The Northern Lights are going to be visible from parts of the UK tonight and tomorrow night, just one month since they last popped up.
There is a catch though – while in February, the Aurora Borealis was visible all over the country, including in Kent and Cornwall, this time it’s only north Scotland who will be able to see the show.
The Met Office explained that the natural phenomenon, which causes a range of different colours to span the sky briefly, will be visible both on Thursday March 30 and Friday March 31 (as long as there are no clouds of course).
If all goes to plan, they should be visible from around 6.30pm, particularly in places of low light pollution.
This is all because of a new “hole” on the surface of the Sun, which has triggered solar storms with winds at nearly 500 miles per second launched into space.
This is a fairly common phenomenon, but this one is particularly interesting because it’s pointed towards Earth. And Nasa’s Solar Dynamics Observatory found that this hole is 20 times larger than our planet.

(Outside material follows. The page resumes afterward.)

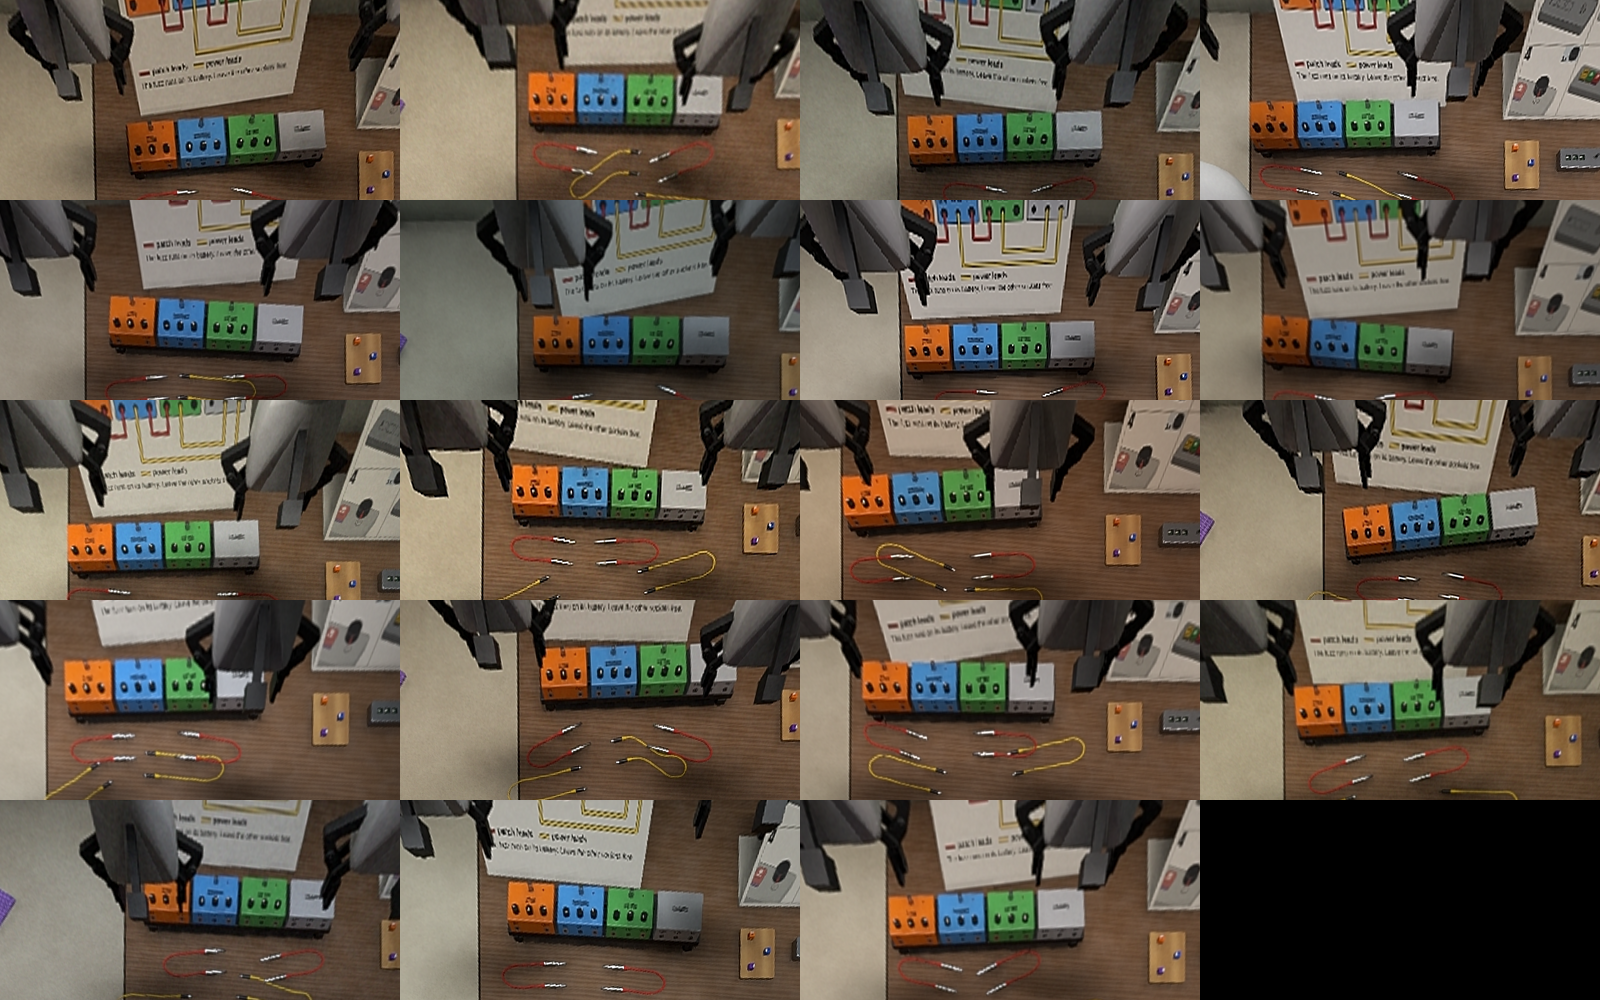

While it may sound scary, it’s not dangerous. Also known as a coronal hole, it just means there’s a large dark area in the atmosphere that is cooler than its surroundings.
However a separate event, a fast solar wind from a coronal hole, means minor solar storms are possible on Thursday and Friday night.
This means aurora sightings would be possible in northern Scotland under clear skies.
Space Weather forecast is here 👇https://t.co/h3j6WqzHYZ
— Met Office Space (@MetOfficeSpace) March 29, 2023
Sometimes these storms can damage satellites and power infrastructure, but forecasters aren’t expecting that with this one.
In fact it’s because this storm is so small that people in the south of the UK won’t get to see the spectacle.
The Met Office Space Weather Operations Centre’s Krista Hammond explained: “Minor solar storms are possible on Thursday and Friday night, which means aurora sightings would be possible in northern Scotland under clear skies.
“As this is a fairly minor solar storm, the auroras aren’t expected to be visible much further south on this occasion.”
Hammond continued: “This is expected to be a G1 solar storm, which is the lowest category for these events and the most frequent events we see.”